Some futures contracts are cash settled. For such contracts, there are no provisions for physical delivery. Instead, contracts that are held to expiration are settled based a formula tied to an underlying asset at the time of expiration. For example, the e-mini S&P 500 futures contract at the CME is cash settled. The contract is settled based on the value of the S&P 500 index at the time of expiration. This eliminates the need to deliver or receive delivery of the 500 stocks that make up the index. The “quantity” specification for cash settled contracts is a multiplier that determines the dollar value of a contract. The e-mini S&P 500 contract has a multiplier of 50 dollars per unit of the index.¹ If someone buys a contract at a futures price of 6000 and holds to expiration and the index is at 6500 on the expiration date, then that trader makes 50 \(\,\times\,\) (6500 - 6000) \(\,=\,\) 250,000 dollars profit on the trade.

Futures contracts in the modern sense began trading in the United States in 1851, but cash-settled contracts did not begin trading until 1981.² Part of the complication with introducing cash-settled contracts is that they blur the line between trading and gambling. The buyer and seller of an S&P 500 futures contract are clearly betting on how the S&P 500 index will perform. The buyer wins if the index finishes above the futures price, and the seller wins otherwise. There are other cash settled contracts that do not even involve an underlying asset. For example, there are weather contracts that are cash settled based on the number of heating degree days in a particular time frame. The distinction that has been drawn between legal trading of cash-settled futures contracts and possibly illegal gambling is that futures contracts must satisfy legitimate risk-management needs of the part of some market participants. For example, a fund manager who wants to reduce her stock market exposure at a minimal trading cost can sell S&P 500 futures contracts to hedge the fund’s stock portfolio.

3.1 Margin and Marking to Market

One of the most distinctive features of futures trading is the daily settlement or marking to market process. This mechanism virtually eliminates counterparty risk and enables leverage while maintaining market integrity.

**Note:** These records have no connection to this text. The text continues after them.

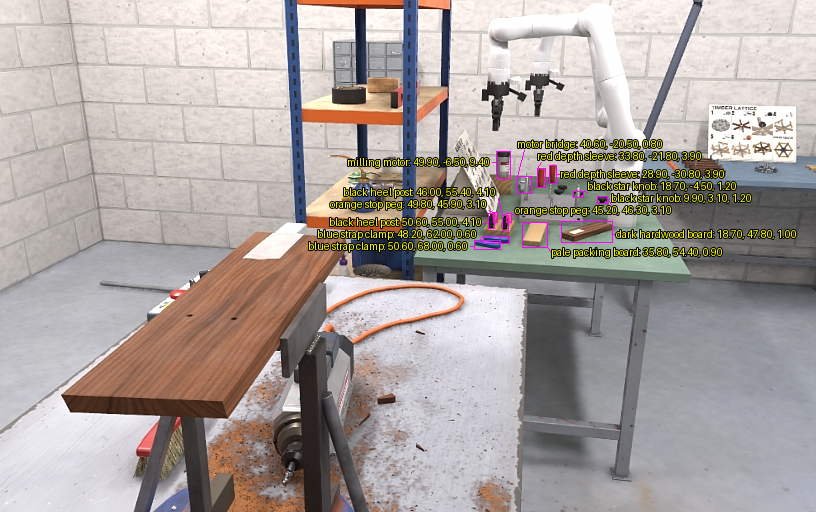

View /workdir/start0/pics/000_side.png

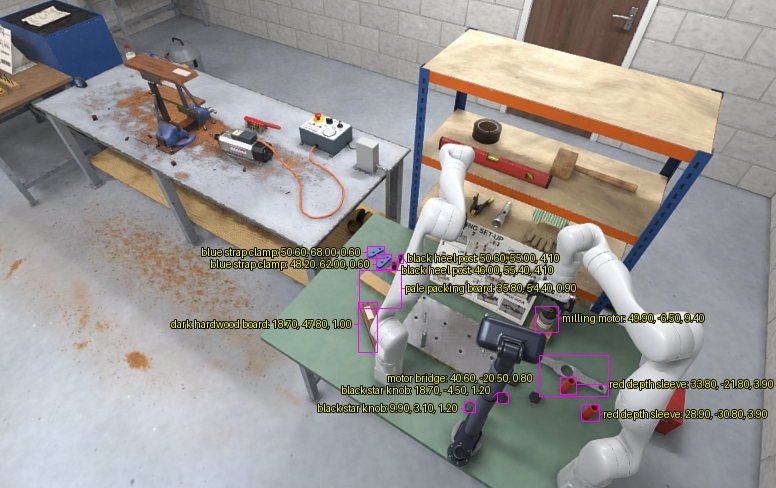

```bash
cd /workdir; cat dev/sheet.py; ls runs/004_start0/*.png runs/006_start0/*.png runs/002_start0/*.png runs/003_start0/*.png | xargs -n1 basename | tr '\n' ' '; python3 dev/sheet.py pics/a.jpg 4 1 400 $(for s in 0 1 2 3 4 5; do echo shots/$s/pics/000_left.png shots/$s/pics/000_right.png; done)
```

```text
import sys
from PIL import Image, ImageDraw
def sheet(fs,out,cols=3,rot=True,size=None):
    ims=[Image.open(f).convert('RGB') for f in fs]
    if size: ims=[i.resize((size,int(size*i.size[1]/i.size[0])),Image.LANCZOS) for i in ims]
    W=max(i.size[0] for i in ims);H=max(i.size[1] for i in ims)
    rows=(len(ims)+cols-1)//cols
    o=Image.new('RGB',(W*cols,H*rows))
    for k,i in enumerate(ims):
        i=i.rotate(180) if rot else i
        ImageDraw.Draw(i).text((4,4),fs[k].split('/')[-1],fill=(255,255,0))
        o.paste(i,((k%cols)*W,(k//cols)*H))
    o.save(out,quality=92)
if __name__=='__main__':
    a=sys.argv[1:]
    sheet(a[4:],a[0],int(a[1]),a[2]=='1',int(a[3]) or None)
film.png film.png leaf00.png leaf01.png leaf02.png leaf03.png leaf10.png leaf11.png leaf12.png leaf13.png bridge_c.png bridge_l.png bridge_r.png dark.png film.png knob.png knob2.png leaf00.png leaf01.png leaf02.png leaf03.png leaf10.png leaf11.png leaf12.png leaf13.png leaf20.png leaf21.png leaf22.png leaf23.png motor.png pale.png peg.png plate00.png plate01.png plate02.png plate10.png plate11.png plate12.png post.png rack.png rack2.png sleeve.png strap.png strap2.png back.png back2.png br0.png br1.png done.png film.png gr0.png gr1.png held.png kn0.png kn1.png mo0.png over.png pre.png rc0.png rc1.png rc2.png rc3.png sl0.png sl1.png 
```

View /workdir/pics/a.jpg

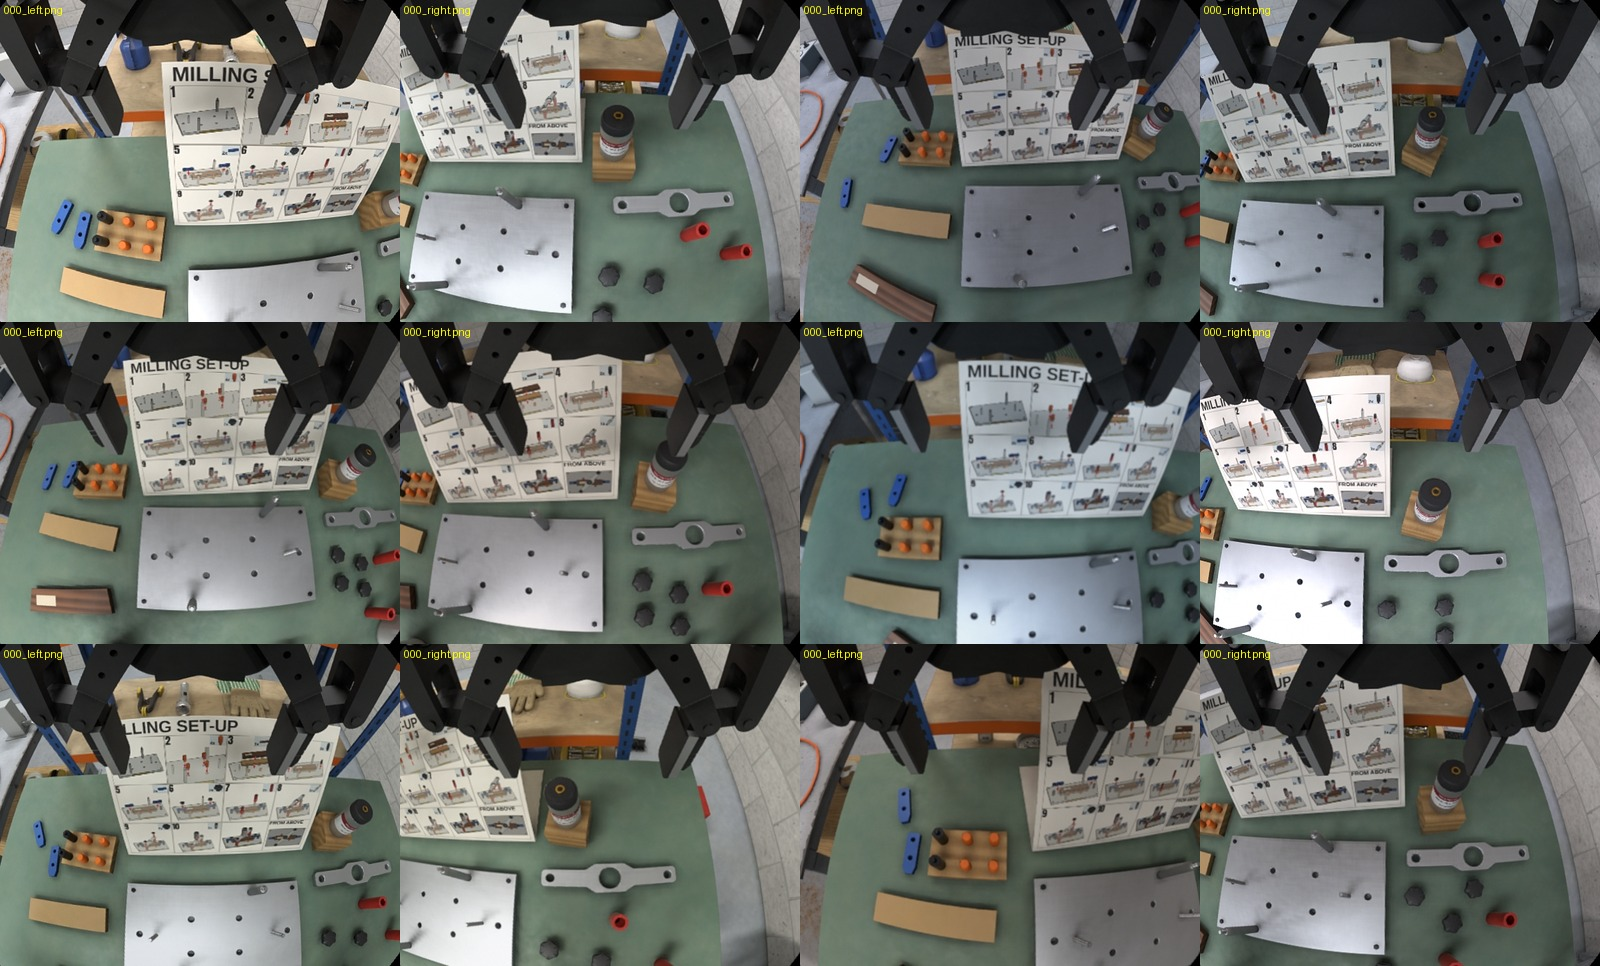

The Daily Settlement Process

Each trading day, the exchange establishes a settlement price (based on end-of-day transaction prices) for each futures contract. All open positions are marked to this price. The daily profit or loss on each position is calculated and immediately transferred between accounts.

As an example, suppose you buy one e-mini S&P 500 futures contract at 6,000 and the following happens:

• Day 1: Settlement price = 6,010 → Gain = (6,010 - 6,000) × $50 = $500 (credited to your account)
• Day 2: Settlement price = 5,990 → Loss = (5,990 - 6,010) × $50 = $1,000 (debited from your account)
• Day 3: Settlement price = 6,020 → Gain = (6,020 - 5,990) × $50 = $1,500 (credited to your account)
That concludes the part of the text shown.